What a good show was the premiere of the new season of “Hell’s Kitchen”! Gordon Ramsey this time takes a whole crew of incompetents. How can he pick any of them to run one of his restaurants at a salary of a quarter of a million dollars? The contestants had to prepare their “signature dishes,” one of which was a scallop and venison tartare (a.k.a. raw shellfish chopped up with raw deer) mixed up with white chocolate! An awful-sounding concoction that actually made Chef Ramsey throw up! And when they had to do the restaurant, no one took leadership, everybody kept botching the recipes, and the service was so slow that the customers all left before any of the entrees were served!

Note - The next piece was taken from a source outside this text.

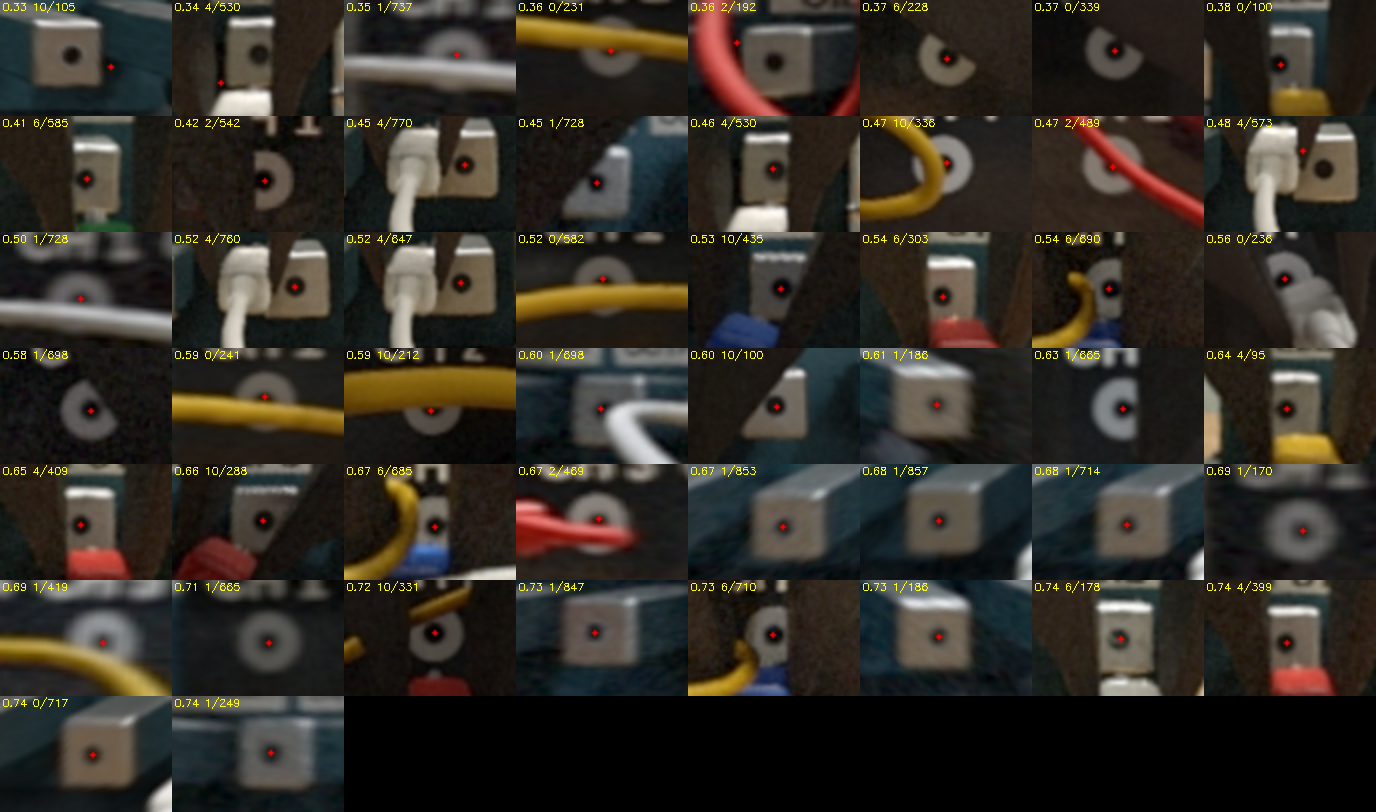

And yet the contestants were SO full of themselves, so prideful and diva-like. They were full of self-esteem. This show has the virtues of the early episodes of “American Idol,” to show the world that there ARE standards of excellence and that a narcissistic ego is no substitute for a work ethic. The wretched singers and cooks are all full of themselves, rather than concerned to love and serve their neighbors outside of themselves.

Now we’ll see if Gordon Ramsey–who throws rubber-cooked chicken against the wall and squeezes the grease out of the noodles with his hands and rubs the noses of his charges into their own incompetence–can make something out of these characters.

Notice that this is not just about cooking or singing or these TV shows. It has to do with the consequences of relativism, weakness of character as encouraged by our culture of self-affirmation, and the loss of the doctrine of vocation.